Alejandra Vela-Martínez
Assistant Professor of Romance Languages and Literatures (Spanish)
Specializations:
20th-21st Century Mexican Cultural Studies
Transnational mass culture, archives, feminine periodicals and literature
Diasporic and border feminine literature
their reception and preservation throughout Latin American Modernity
Course idea:
Open to collaborating on a topic related to formations of identity and/or popular culture
My research critically examines the construction of symbolic value in Latin American literature and culture, with a particular focus on Mexico, through the lens of Gender, Women, and Sexualities Studies. I explore the creation of symbolic capital using two main approaches: historical research based on archival work with understudied materials, and critical readings informed by reception theory and affect theory to highlight biases in cultural consumption.
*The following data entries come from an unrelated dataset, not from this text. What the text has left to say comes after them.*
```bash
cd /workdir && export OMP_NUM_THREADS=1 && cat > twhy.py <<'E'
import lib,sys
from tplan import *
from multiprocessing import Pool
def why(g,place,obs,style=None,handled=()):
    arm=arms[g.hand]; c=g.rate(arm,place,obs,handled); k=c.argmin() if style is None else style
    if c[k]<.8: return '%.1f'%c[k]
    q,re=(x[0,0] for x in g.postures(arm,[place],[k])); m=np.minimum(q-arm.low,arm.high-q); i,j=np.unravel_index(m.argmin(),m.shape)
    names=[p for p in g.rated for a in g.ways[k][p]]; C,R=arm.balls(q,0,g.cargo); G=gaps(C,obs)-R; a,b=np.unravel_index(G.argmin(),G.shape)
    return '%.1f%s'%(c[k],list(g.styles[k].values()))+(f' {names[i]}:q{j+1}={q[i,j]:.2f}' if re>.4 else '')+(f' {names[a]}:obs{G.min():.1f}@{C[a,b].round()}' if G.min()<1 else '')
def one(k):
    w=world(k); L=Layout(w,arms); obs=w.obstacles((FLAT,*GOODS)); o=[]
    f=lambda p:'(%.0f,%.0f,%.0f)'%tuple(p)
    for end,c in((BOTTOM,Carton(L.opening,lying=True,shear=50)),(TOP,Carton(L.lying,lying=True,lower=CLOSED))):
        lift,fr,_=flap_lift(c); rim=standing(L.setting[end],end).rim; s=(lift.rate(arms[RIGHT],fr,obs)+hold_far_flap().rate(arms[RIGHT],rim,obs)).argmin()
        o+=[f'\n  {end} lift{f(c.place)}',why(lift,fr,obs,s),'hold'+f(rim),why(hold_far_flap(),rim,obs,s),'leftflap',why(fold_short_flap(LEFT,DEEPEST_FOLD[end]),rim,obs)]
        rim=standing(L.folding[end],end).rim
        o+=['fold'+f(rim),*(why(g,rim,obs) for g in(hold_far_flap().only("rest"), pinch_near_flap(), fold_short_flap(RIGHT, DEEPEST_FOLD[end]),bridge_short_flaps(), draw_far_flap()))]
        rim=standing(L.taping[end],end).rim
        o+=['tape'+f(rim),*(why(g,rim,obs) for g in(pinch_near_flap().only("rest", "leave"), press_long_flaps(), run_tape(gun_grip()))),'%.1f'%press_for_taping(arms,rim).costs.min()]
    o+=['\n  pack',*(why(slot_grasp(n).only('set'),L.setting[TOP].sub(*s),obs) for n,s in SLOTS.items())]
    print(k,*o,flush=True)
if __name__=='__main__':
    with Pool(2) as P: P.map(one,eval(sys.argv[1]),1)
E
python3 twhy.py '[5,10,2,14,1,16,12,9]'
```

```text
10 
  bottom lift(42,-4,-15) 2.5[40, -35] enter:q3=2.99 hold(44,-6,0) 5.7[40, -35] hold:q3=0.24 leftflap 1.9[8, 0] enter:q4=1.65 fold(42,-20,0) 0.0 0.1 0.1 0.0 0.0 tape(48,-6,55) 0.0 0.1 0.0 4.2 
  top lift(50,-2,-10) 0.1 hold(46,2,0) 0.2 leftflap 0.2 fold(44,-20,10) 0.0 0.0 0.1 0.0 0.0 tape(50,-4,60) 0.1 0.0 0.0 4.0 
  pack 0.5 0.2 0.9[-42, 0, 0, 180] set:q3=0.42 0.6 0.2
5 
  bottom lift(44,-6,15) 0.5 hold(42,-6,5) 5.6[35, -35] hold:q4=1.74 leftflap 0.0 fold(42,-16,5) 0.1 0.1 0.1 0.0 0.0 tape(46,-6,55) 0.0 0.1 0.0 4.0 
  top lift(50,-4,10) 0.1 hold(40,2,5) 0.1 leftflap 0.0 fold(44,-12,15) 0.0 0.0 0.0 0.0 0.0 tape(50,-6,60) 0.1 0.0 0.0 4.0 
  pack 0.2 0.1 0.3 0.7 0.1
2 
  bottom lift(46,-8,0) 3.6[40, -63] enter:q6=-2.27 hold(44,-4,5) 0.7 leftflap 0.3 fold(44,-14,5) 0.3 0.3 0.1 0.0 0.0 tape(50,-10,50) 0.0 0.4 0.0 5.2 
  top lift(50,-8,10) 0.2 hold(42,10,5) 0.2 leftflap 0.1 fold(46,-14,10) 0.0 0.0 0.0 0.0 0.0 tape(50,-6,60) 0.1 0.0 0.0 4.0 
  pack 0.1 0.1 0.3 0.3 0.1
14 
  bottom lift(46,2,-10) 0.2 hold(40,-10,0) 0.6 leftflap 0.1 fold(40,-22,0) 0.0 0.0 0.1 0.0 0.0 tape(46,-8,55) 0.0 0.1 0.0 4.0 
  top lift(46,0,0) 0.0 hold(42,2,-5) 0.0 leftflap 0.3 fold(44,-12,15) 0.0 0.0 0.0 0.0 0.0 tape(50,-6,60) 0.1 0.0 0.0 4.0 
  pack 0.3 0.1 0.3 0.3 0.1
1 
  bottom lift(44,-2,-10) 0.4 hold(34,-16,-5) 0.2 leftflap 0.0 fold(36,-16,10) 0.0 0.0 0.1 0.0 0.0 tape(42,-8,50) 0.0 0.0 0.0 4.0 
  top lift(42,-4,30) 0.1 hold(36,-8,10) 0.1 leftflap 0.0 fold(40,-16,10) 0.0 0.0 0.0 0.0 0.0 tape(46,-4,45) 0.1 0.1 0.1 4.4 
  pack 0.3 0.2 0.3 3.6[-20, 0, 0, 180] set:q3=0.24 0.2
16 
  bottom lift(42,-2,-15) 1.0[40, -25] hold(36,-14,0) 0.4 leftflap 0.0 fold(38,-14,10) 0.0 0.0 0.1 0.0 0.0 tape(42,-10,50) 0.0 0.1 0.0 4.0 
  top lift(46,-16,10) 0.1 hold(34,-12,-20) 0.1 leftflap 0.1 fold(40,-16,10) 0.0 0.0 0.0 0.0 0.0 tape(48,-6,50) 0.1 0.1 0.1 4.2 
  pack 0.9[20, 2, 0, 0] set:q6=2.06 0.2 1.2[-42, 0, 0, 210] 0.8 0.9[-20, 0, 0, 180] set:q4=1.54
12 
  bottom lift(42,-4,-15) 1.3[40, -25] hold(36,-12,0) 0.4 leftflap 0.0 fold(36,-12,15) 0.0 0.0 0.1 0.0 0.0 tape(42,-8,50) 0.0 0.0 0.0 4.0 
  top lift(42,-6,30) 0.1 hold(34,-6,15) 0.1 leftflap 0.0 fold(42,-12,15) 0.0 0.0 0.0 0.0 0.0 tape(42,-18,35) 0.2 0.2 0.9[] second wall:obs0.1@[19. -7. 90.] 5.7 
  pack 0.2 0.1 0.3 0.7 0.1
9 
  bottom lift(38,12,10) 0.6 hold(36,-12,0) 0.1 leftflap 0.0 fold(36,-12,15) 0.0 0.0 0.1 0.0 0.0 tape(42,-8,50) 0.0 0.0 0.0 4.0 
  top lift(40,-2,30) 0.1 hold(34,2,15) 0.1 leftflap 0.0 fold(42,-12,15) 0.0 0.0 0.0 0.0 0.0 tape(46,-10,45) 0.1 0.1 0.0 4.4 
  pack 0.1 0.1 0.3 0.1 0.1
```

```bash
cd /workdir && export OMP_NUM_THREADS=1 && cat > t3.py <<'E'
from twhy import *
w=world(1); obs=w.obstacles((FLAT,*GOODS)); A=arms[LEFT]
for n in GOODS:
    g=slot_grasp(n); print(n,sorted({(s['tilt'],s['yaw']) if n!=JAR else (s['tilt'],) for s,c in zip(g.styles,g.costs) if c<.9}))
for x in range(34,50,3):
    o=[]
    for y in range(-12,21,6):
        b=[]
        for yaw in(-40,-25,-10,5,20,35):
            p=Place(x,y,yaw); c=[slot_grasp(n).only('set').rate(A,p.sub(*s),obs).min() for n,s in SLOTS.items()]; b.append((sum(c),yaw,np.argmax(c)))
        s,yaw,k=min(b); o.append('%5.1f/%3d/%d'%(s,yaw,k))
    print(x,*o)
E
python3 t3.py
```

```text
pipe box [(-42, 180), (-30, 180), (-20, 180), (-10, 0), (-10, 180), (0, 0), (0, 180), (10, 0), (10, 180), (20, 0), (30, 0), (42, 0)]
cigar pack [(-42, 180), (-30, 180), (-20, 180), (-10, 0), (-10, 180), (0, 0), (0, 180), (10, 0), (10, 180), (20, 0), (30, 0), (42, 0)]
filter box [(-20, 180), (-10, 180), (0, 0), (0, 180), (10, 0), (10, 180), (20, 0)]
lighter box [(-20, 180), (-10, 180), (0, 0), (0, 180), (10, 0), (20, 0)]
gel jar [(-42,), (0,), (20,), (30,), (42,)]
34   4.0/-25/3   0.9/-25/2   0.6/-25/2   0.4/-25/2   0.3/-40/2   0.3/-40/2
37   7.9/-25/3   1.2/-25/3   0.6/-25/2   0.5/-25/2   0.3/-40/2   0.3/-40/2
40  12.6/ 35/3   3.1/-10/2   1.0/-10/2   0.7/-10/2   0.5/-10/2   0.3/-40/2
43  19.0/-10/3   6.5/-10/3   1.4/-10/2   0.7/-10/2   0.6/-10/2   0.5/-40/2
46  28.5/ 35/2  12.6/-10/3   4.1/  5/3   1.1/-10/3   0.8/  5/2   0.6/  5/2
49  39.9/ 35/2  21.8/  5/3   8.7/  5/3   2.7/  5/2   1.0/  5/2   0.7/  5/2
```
My analyses question the institutionalized margins of official culture from a gendered perspective.
As a whole, my research questions the Latin American cultural field by examining how different "counter-archives," as I call them in my current book manuscript, illuminate literary and cultural history involving feminine writers and materials. I defend the need, within the Humanities, to celebrate the ways femininity has intervened in the public sphere, while rethinking the limits of what is considered Literature and Culture. This is a necessary step towards a reconceptualization of intellectual history based on feminized aesthetics that uncover numerous female and women writers, editors, and readers formerly excluded from the canon.
My interests lie at the intersection of Literary History, Women and Gender Studies, and the History of Material Culture. I challenge prevailing feminist historical perspectives that dismiss cultural products as too conservative or patriarchal, advocating for the recognition of diverse forms of feminine participation in the public sphere throughout history. This approach seeks to restore the agency of women and other feminine subjects in shaping their destinies.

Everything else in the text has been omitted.